Zum Teil Himmeltrauriges. Wir mussten auch Notschlachtungen anordnen, da Tiere in einem so schlechten Zustand waren. Oder ganze Tierbestände den Besitzern wegnehmen und auf andere Betriebe verteilen.
Überforderung oder böser Wille der Tierhalter?

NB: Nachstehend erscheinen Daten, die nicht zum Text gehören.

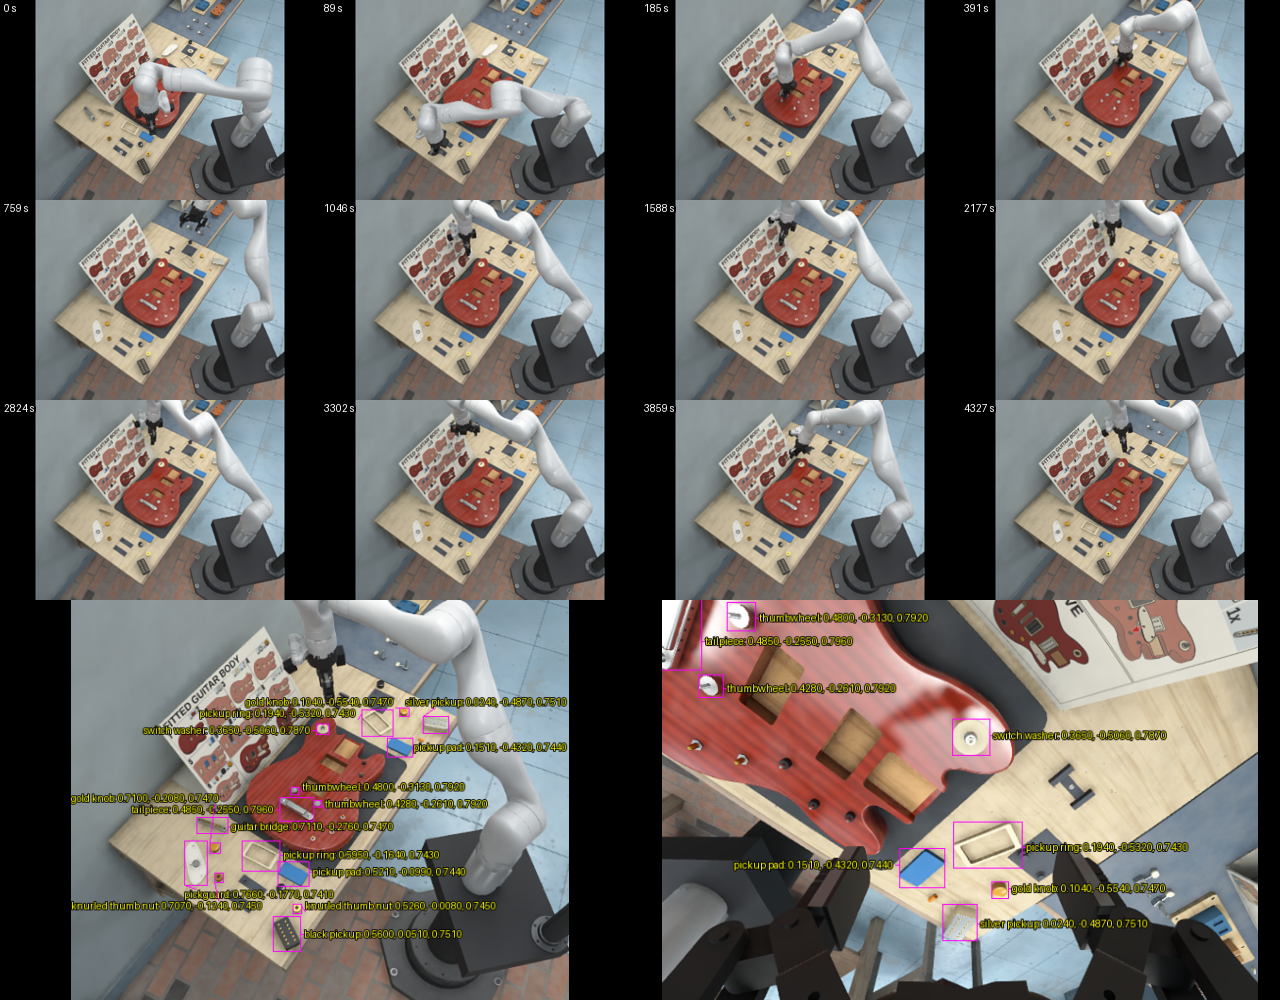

Meistens Überforderung, häufig auch Unwissen, vor allem bei Hobbytierhaltern. Da werden exotische Tiere, die in der Natur in Gruppen leben, als Einzelgänger gehalten. Oder kürzlich mussten wir einen Papagei retten, der mit Kopf und Schwanz am viel zu kleinen Käfig anstiess. Beim Tierschutz gehen die Ansichten zwischen Besitzer und unserem Amt manchmal weit auseinander. Das hat auch schon zu Anfeindungen in der Öffentlichkeit geführt, aber das muss man aushalten können. Manchmal bedaure ich, dass es uns verboten ist, Fotos von schlecht gehaltenen Tieren in der Presse zu veröffentlichen. Dann wäre jedem klar, dass wir nicht übertreiben.
Es kam, wie es kommen musste: Wir haben entgegen aller Vorsätze eine halbe Ewigkeit geredet und finden nur für einen Bruchteil Platz. Danke für den Ein- und Rückblick, Herr Wenk.